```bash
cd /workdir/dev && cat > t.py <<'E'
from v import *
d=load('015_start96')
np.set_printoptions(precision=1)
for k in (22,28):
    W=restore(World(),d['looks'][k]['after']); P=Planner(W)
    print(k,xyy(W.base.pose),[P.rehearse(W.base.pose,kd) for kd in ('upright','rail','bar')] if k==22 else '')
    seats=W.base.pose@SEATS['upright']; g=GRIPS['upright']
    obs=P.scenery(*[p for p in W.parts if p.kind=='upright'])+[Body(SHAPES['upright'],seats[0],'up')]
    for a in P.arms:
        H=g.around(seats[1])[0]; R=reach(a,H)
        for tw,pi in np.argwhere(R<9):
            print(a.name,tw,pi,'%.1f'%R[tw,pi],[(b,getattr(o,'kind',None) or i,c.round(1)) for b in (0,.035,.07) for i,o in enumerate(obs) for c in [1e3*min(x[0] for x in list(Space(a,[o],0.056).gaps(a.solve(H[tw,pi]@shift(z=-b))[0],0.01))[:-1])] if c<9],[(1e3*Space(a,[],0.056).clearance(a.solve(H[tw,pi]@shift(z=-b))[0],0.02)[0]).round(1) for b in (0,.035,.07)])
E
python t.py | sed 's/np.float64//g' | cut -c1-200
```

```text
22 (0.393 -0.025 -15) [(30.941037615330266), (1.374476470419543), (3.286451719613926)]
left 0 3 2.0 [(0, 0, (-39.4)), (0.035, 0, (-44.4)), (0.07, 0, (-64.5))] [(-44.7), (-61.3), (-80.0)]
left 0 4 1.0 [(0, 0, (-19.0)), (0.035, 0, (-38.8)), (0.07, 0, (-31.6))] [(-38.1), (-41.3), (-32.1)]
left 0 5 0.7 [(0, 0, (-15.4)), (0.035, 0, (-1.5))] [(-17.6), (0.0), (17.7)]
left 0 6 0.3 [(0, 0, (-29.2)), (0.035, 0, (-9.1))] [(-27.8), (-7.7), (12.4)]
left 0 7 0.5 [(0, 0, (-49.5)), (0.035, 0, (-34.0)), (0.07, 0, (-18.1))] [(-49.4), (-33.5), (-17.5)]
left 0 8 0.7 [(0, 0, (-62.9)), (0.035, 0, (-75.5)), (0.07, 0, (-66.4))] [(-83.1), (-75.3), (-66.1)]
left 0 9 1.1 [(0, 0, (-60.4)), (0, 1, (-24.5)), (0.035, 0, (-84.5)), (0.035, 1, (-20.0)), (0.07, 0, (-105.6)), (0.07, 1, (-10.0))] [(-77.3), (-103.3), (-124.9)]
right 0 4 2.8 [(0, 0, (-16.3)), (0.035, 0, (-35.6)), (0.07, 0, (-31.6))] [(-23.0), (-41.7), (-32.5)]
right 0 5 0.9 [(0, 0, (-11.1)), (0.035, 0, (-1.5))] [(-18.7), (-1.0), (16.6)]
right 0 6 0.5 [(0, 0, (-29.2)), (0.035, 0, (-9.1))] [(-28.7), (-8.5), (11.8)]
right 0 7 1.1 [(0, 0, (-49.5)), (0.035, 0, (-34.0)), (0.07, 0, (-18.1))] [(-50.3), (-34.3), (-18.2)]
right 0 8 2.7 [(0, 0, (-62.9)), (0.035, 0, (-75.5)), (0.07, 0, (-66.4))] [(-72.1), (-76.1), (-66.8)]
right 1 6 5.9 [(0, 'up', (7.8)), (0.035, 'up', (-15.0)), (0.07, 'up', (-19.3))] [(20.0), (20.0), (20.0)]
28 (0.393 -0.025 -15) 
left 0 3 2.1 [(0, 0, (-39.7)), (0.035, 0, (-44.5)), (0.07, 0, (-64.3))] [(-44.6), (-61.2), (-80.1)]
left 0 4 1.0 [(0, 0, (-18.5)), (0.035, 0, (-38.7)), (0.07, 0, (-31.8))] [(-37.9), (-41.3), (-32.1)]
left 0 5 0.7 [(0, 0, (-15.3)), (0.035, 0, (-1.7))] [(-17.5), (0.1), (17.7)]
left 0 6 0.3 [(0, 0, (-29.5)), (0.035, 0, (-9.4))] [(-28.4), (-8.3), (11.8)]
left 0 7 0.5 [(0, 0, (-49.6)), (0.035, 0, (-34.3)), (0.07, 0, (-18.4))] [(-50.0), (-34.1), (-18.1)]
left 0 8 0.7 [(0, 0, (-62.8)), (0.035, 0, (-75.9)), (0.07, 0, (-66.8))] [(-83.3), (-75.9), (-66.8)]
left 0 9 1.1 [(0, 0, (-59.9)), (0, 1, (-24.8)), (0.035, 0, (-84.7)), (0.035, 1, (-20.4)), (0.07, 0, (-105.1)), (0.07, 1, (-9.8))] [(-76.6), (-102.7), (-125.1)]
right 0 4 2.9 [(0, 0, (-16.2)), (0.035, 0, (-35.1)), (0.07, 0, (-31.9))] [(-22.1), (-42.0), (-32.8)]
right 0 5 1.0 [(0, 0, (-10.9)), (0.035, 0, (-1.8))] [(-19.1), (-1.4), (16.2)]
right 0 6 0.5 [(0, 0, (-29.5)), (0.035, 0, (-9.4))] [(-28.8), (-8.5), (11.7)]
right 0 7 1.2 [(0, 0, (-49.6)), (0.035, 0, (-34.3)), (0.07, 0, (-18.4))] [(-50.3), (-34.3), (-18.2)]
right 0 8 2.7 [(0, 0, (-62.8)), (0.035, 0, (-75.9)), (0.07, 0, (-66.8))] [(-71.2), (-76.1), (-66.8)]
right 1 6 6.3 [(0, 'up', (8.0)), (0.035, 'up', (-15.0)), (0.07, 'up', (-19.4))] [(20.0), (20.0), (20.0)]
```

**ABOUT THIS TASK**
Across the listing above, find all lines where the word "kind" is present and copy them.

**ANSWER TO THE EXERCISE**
    obs=P.scenery(*[p for p in W.parts if p.kind=='upright'])+[Body(SHAPES['upright'],seats[0],'up')]
            print(a.name,tw,pi,'%.1f'%R[tw,pi],[(b,getattr(o,'kind',None) or i,c.round(1)) for b in (0,.035,.07) for i,o in enumerate(obs) for c in [1e3*min(x[0] for x in list(Space(a,[o],0.056).gaps(a.solve(H[tw,pi]@shift(z=-b))[0],0.01))[:-1])] if c<9],[(1e3*Space(a,[],0.056).clearance(a.solve(H[tw,pi]@shift(z=-b))[0],0.02)[0]).round(1) for b in (0,.035,.07)])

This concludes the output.